なぜレアルは“154億円”でベリンガムを確保したのか?エムバペの移籍騒動とシステムチェンジの挑戦。
若き才能が、ビッグクラブでの挑戦を決めた。
レアル・マドリーは今夏、ジュード・ベリンガムを獲得している。移籍金1億300万ユーロ(約154億円)をボルシア・ドルトムントに支払い、19歳のイングランド代表MFを確保した。
マドリーにとって、高額な移籍金での選手獲得だった。
エデン・アザール(移籍金1億ユーロ/2019年夏加入)、ガレス・ベイル(移籍金1億100万ユーロ/2013年夏加入)、クリスティアーノ・ロナウド(9400万ユーロ/2009年夏加入)…。近年、アタッカーの獲得に大金を投じてきたマドリーだが、ベリンガムを引き入れて中盤を補強している。
■ベリンガムの成長
ベリンガムは、2020年夏、移籍金3000万ユーロでバーミンガム・シティからドルトムントに移籍。そこから考えると、およそ3倍の額で、この度の移籍が成立している。
3年で、ベリンガムの価値は非常に高まった。その理由は、彼の成長度合いにある。
「ベリンガムには、執念と賢さがある。ただ、成熟しているというだけではない。礼儀正しく、インテリジェントで、常に正しい反応をする」とはドルトムント時代にコーチとしてベリンガムを指導したレネ・マリック氏の言葉だ。
「トレーニングでは、適したプレーをするだけではなく、意図を明確に理解してチームメートに伝えていた。正しい答えを言うだけではなくて、正しい質問ができる選手だった。だから現在のレベルまで、これだけ早く達したのだと思う。才能があり、なおかつ自分を、プレーを理解するのに時間がかからないんだ」
ベリンガムはドルトムントで2020−21シーズン、ブンデスリーガ29試合に出場して1得点3アシストを記録。
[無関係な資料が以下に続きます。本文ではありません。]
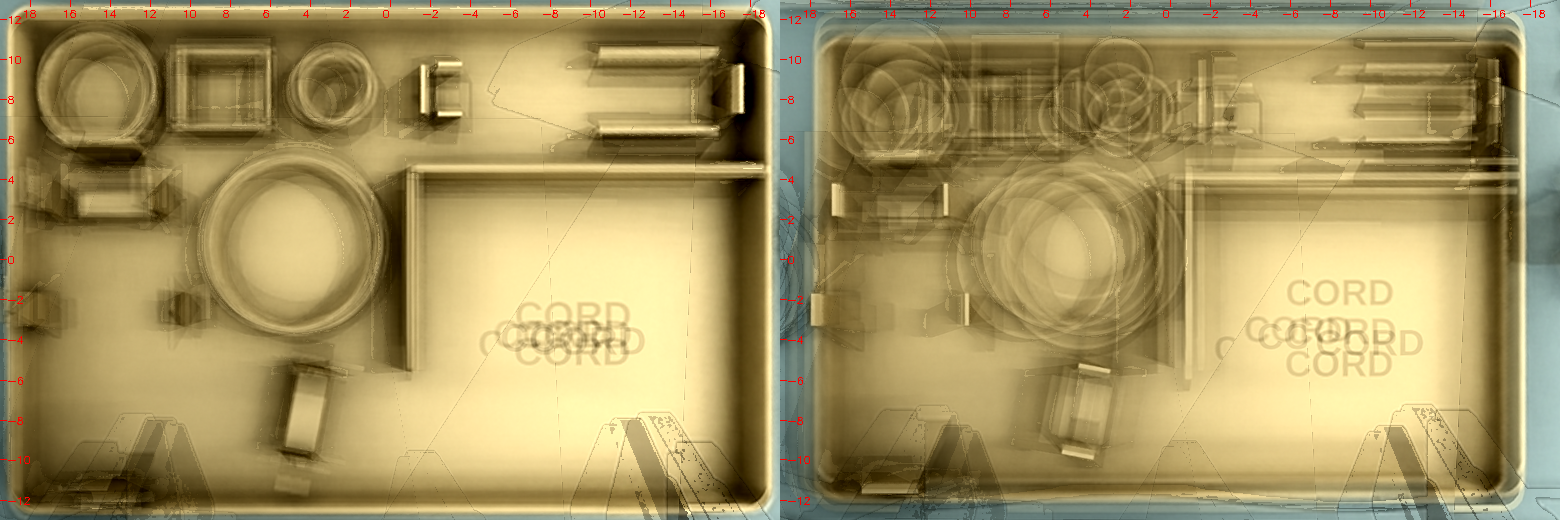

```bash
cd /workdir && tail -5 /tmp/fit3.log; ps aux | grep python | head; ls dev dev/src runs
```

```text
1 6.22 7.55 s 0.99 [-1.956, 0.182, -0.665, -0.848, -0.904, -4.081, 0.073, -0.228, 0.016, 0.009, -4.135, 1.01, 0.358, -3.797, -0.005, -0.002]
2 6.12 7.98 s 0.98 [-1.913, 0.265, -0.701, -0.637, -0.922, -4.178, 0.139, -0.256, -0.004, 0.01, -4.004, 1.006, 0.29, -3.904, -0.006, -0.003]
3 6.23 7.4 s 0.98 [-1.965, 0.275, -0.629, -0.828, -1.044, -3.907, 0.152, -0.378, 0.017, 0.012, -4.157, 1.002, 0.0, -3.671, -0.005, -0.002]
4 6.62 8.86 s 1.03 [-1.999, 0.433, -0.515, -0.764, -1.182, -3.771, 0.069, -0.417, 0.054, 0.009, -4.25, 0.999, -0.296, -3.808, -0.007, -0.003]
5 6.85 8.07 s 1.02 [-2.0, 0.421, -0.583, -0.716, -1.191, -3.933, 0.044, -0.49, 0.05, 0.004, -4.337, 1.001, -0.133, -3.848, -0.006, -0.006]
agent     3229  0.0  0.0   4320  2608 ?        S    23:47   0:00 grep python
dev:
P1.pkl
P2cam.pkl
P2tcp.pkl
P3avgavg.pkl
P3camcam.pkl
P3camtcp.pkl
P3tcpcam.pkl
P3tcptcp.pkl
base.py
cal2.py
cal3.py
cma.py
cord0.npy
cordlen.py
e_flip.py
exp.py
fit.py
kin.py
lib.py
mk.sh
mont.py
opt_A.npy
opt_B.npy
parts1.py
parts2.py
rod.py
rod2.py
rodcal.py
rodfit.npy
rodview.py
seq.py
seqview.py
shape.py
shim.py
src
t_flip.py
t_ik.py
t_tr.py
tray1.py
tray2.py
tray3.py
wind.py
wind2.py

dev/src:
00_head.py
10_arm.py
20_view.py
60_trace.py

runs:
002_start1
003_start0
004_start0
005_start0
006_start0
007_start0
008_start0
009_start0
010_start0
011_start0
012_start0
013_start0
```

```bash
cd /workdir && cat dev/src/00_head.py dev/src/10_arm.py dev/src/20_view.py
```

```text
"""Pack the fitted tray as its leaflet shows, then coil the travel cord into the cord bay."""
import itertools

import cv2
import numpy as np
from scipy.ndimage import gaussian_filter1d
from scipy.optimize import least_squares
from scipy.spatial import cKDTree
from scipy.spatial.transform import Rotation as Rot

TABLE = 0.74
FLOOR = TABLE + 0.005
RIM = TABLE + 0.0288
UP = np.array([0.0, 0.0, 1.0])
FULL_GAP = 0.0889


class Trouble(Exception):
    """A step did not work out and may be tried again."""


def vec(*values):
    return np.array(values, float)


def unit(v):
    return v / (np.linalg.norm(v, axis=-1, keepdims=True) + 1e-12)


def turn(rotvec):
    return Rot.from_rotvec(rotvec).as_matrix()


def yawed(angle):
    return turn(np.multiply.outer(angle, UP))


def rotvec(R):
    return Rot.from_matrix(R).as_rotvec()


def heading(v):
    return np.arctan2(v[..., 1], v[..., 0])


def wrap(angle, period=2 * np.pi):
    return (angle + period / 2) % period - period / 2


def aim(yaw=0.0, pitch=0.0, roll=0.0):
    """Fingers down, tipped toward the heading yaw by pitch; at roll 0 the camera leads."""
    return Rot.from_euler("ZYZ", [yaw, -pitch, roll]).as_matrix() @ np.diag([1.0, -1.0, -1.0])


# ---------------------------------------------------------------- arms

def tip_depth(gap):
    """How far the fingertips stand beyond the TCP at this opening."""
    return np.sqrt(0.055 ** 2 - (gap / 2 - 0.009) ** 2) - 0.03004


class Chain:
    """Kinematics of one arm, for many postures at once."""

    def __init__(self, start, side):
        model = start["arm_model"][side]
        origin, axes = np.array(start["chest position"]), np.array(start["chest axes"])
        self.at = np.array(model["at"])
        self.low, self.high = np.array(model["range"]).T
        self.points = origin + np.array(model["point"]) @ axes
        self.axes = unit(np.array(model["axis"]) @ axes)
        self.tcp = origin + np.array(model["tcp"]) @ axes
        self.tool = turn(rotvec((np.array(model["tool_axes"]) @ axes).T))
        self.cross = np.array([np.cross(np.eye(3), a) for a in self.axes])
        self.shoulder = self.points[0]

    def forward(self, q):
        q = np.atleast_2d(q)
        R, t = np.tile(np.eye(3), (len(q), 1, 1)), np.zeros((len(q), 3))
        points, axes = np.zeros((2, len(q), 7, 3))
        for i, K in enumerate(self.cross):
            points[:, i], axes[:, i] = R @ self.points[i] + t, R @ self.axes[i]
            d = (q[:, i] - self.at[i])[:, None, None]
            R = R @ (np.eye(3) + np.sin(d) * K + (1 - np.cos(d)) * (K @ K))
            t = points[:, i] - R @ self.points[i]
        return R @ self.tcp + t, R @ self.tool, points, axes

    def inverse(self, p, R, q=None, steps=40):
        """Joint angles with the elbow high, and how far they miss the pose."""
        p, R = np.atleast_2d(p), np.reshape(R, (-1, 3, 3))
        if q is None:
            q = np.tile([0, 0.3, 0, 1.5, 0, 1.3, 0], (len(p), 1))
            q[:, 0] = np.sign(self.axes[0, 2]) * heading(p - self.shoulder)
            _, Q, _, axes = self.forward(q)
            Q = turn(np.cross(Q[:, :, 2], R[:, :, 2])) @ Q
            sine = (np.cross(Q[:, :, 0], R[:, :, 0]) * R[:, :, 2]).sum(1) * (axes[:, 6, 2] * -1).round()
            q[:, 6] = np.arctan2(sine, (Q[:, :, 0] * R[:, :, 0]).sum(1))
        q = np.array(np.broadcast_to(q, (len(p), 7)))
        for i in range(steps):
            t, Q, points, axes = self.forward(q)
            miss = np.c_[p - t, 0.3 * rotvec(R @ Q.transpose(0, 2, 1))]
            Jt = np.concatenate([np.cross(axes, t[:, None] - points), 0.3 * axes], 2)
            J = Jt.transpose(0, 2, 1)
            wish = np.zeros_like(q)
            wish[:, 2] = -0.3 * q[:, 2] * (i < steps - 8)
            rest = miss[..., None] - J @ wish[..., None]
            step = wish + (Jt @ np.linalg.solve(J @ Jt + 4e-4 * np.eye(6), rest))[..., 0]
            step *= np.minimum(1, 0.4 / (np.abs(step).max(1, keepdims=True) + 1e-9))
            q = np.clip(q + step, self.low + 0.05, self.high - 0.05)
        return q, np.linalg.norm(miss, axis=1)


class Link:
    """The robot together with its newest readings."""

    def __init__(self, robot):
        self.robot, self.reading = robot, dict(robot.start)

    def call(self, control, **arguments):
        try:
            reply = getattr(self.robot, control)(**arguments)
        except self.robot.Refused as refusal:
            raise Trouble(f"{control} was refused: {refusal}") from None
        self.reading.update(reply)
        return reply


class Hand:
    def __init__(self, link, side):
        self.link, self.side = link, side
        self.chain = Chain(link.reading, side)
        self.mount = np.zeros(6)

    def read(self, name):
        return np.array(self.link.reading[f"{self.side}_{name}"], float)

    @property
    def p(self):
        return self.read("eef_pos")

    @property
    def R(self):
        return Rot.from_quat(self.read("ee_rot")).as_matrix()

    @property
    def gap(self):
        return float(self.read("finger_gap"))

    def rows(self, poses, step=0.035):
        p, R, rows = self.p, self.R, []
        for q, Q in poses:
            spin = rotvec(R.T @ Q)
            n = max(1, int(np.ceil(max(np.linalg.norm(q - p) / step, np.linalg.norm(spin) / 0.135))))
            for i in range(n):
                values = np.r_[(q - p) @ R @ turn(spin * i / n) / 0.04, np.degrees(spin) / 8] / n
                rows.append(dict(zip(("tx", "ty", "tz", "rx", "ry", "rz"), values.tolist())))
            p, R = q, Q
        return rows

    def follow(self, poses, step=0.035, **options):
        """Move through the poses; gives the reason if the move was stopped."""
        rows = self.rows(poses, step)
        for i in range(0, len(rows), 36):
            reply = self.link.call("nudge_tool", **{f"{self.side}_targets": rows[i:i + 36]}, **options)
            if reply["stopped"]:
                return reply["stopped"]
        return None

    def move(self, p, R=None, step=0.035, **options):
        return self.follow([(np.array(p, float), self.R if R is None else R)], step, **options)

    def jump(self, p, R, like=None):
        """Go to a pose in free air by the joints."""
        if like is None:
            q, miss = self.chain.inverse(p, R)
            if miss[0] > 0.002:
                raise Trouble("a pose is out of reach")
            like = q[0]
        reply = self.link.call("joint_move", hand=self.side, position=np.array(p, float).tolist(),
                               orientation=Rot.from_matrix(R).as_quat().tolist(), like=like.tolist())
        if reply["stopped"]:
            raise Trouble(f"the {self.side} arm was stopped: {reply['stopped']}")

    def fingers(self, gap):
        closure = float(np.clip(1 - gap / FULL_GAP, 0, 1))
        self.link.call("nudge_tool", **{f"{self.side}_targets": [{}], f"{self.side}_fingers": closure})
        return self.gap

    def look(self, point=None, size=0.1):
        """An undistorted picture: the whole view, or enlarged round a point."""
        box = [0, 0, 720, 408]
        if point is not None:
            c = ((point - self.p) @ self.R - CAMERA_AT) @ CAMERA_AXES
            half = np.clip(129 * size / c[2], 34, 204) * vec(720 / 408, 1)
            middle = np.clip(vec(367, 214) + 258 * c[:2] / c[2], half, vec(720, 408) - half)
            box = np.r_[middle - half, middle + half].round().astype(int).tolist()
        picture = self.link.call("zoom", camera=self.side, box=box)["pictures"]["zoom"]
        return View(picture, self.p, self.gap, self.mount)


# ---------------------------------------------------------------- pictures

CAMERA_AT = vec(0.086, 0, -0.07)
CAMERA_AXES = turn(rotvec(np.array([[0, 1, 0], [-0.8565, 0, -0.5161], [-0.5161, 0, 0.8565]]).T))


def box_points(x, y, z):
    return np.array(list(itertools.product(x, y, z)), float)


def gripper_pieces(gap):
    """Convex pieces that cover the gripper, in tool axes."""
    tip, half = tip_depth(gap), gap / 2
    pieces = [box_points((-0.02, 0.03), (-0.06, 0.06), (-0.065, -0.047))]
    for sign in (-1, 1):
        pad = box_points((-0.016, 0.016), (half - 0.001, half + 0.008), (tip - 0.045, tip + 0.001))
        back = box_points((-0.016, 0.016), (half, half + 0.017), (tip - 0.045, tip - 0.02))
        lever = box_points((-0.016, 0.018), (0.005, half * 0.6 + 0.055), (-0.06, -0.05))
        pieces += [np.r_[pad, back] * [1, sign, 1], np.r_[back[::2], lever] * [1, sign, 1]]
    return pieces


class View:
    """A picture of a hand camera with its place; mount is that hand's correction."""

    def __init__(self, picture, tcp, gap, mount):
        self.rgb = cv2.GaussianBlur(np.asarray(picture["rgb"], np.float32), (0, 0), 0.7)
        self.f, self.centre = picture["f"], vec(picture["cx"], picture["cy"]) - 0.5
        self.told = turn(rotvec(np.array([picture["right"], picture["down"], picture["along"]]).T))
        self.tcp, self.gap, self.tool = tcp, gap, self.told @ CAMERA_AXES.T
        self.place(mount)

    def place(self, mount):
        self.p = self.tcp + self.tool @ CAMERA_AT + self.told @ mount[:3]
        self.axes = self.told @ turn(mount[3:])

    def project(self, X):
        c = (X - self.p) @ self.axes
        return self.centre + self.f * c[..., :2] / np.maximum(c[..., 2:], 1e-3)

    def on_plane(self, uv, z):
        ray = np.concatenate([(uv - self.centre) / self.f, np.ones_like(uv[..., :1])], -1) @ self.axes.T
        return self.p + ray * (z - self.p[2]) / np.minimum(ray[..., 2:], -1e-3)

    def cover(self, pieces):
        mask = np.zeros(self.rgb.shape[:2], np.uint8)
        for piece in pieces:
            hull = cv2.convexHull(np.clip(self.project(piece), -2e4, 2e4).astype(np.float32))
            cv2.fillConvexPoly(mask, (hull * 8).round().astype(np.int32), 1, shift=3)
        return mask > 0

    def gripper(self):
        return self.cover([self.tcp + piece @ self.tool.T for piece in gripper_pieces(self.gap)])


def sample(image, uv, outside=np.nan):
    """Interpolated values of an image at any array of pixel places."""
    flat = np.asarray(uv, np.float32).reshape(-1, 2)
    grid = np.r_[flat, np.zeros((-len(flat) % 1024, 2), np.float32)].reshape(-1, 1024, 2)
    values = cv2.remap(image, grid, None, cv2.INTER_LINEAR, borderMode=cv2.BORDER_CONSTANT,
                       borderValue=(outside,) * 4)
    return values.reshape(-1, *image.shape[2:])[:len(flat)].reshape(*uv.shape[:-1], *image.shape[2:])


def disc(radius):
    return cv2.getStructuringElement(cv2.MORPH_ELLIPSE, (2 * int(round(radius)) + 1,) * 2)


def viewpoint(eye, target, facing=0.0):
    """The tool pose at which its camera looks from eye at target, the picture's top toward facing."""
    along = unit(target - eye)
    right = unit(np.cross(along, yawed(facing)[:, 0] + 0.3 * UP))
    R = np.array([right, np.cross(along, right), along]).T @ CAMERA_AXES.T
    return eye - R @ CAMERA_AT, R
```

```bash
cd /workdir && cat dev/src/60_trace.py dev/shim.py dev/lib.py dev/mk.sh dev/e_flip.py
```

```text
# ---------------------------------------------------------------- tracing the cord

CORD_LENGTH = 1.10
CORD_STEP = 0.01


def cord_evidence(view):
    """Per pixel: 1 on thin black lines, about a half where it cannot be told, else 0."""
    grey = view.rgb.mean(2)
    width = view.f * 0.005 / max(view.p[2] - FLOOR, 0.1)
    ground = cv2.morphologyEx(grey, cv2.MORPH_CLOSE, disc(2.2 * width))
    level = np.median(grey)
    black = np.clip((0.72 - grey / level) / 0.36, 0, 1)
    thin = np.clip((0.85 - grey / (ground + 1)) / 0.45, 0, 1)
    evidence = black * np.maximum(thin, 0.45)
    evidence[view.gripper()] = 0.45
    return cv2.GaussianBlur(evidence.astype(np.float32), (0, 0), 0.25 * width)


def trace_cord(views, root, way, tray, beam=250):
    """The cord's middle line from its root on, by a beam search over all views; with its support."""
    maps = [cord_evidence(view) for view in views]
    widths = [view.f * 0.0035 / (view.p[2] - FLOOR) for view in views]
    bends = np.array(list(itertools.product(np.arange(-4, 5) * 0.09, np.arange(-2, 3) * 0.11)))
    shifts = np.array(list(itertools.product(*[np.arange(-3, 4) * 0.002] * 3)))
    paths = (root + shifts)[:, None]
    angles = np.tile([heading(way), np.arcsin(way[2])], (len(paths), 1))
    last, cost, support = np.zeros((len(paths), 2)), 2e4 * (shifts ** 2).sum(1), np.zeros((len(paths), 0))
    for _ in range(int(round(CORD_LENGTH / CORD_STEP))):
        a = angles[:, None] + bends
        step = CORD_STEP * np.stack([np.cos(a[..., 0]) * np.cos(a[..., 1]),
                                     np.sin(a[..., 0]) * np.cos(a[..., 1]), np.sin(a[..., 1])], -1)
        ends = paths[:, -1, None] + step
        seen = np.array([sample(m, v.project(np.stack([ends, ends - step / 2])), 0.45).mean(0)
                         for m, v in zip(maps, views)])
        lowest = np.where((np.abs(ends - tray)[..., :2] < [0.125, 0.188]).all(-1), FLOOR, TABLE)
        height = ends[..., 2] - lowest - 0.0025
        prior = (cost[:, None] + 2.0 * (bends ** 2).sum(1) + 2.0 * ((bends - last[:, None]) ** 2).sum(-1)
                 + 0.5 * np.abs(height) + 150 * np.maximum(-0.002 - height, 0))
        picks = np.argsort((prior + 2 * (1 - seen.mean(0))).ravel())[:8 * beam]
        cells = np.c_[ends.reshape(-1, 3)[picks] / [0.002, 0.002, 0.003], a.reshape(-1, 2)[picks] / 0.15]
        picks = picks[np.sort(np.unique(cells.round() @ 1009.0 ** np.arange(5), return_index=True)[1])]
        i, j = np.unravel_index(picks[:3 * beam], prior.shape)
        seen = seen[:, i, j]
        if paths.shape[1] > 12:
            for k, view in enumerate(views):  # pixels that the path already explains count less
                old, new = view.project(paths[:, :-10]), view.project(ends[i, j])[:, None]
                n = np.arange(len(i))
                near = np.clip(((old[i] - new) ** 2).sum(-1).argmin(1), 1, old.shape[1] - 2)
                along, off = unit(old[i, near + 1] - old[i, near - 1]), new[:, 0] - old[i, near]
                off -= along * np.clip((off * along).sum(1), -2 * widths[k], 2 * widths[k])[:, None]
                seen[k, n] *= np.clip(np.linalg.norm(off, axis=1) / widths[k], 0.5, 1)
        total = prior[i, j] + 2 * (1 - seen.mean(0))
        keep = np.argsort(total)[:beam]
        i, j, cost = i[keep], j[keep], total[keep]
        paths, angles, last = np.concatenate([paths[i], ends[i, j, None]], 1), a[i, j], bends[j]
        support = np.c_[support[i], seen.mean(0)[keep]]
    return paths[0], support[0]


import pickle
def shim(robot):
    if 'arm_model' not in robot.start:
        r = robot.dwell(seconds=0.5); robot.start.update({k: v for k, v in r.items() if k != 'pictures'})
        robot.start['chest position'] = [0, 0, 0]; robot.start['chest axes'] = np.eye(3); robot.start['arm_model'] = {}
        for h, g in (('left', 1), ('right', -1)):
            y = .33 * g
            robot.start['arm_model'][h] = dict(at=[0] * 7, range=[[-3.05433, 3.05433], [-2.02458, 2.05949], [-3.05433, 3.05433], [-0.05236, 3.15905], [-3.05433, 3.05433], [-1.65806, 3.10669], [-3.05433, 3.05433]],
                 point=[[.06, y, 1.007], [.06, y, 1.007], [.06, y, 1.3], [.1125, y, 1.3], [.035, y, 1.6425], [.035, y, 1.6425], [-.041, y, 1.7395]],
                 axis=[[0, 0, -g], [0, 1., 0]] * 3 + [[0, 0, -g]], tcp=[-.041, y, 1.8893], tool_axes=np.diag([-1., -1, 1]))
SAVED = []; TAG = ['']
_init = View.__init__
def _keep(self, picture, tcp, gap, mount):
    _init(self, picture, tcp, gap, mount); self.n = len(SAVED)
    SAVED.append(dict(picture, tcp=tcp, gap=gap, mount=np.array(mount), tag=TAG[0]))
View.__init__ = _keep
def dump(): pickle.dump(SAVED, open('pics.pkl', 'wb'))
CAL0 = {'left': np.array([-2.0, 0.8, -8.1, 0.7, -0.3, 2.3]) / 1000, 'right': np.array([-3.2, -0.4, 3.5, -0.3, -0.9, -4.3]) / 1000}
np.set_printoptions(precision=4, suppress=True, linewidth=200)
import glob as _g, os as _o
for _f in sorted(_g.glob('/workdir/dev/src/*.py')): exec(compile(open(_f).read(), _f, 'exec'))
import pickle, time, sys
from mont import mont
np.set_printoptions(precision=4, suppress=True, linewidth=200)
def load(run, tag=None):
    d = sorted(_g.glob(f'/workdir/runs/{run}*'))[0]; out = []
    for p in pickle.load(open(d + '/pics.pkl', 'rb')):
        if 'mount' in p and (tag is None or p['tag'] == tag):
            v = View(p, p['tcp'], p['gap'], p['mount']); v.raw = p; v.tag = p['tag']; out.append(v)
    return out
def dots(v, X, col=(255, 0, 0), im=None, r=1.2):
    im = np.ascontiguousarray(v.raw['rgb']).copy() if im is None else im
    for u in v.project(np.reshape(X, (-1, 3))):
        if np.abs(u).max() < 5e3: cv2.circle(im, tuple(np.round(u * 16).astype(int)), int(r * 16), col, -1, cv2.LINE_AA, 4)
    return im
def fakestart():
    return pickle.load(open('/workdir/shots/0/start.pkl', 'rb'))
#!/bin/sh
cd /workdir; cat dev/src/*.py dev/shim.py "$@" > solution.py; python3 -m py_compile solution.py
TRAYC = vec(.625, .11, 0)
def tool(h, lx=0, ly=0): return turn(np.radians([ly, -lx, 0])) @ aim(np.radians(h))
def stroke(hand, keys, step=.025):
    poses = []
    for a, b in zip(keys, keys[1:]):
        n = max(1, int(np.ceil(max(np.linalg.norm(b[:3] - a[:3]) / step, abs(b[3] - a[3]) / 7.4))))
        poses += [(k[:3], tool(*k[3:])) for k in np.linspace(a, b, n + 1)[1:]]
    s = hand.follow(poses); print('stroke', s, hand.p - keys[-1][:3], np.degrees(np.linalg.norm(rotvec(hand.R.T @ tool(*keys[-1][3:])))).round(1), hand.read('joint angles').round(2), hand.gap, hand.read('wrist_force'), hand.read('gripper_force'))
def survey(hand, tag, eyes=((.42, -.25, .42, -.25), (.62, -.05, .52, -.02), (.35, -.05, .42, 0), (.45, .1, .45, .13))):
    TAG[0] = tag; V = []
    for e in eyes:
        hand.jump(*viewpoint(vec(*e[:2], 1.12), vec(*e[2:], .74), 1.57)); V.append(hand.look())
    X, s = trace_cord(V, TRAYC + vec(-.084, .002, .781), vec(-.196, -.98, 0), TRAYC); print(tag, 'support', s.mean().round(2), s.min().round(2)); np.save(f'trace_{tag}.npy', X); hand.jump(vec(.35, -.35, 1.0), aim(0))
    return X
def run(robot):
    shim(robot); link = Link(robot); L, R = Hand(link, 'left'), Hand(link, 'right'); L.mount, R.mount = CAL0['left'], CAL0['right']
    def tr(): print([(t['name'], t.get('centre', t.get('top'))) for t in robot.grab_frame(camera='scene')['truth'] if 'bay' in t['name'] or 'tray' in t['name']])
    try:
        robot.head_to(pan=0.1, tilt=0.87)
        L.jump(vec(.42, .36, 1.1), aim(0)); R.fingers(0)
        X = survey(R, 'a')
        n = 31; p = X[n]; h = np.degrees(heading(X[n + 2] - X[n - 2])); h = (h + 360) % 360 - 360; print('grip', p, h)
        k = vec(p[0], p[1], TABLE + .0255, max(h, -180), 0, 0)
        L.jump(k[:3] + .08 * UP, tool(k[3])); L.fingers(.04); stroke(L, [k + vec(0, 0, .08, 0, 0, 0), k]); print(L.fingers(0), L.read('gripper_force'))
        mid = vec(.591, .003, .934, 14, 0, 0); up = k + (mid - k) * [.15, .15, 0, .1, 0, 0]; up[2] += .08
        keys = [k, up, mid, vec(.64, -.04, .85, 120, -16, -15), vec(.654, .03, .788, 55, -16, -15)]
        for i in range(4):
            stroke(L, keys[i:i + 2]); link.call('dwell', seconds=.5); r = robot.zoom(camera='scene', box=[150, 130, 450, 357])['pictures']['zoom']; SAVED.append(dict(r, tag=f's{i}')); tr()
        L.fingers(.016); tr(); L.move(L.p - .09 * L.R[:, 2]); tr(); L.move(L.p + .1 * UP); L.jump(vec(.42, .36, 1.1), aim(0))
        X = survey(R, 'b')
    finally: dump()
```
21−22シーズン(32試合3得点8アシスト)、22−23シーズン(31試合8得点5アシスト)と数字を伸ばしていった。
■ベリンガムの移籍と布陣変更
22−23シーズンには、ブンデスリーガの最優秀選手に選ばれた。そのベリンガムにマドリーが期待するのは、中盤の労働、そして得点力である。
マドリーは、カリム・ベンゼマ、マルコ・アセンシオ、マリアーノ・ディアス、アザールが昨季限りで退団した。ベリンガム、フラン・ガルシア、ブラヒム・ディアス、ホセルを加えて新たなチームビルディングが行われている。
マドリーは、このプレシーズンで、システムを変えてプレーしている。従来の【4−3−3】ではなく【4−4−2】を選択。カルロ・アンチェロッティ監督は布陣を変更して、主力の退団、とりわけベンゼマの移籍をカバーしようとしている。
2018年夏にクリスティアーノ・ロナウドが退団して以降、マドリーはベンゼマが得点源になってきた。ベンゼマは18−19シーズン(リーガ21得点)、19−20シーズン(21得点)、20−21シーズン(23得点)、21−22シーズン(27得点)、22−23シーズン(19得点)とゴールを量産してきた。
■エムバペの加入の可能性
「プレシーズンツアーは疑惑を残した」(8月4日付スペイン『マルカ』紙)という見出しが踊ったように、このプレシーズンでは、マドリーに課題が出た。ミラン戦、マンチェスター・ユナイテッド戦で勝利を収めた一方で、バルセロナとのクラシコ、ユヴェントス戦では敗れている。
そして、これがキリアン・エムバペの移籍問題にかかわってくる。パリ・サンジェルマンと2024年夏まで契約を残しているエムバペだが、今夏移籍を志願しており、パリSGのプレシーズンツアーには参加しなかった。移籍先の希望、その最優先はレアル・マドリーであると言われている。
パリSGは先日、ゴンサロ・ラモス(ベンフィカ)を確保した。また、ウスマン・デンベレ(バルセロナ)の獲得を決定的としている。だが、さらなる補強を望んでおり、そのためにはエムバペの売却が必要になる。
ベリンガムの加入でマドリーの戦力が強化されたのは間違いない。あとは、エムバペがどうなるかーー。マーケットを注視する日々は続く。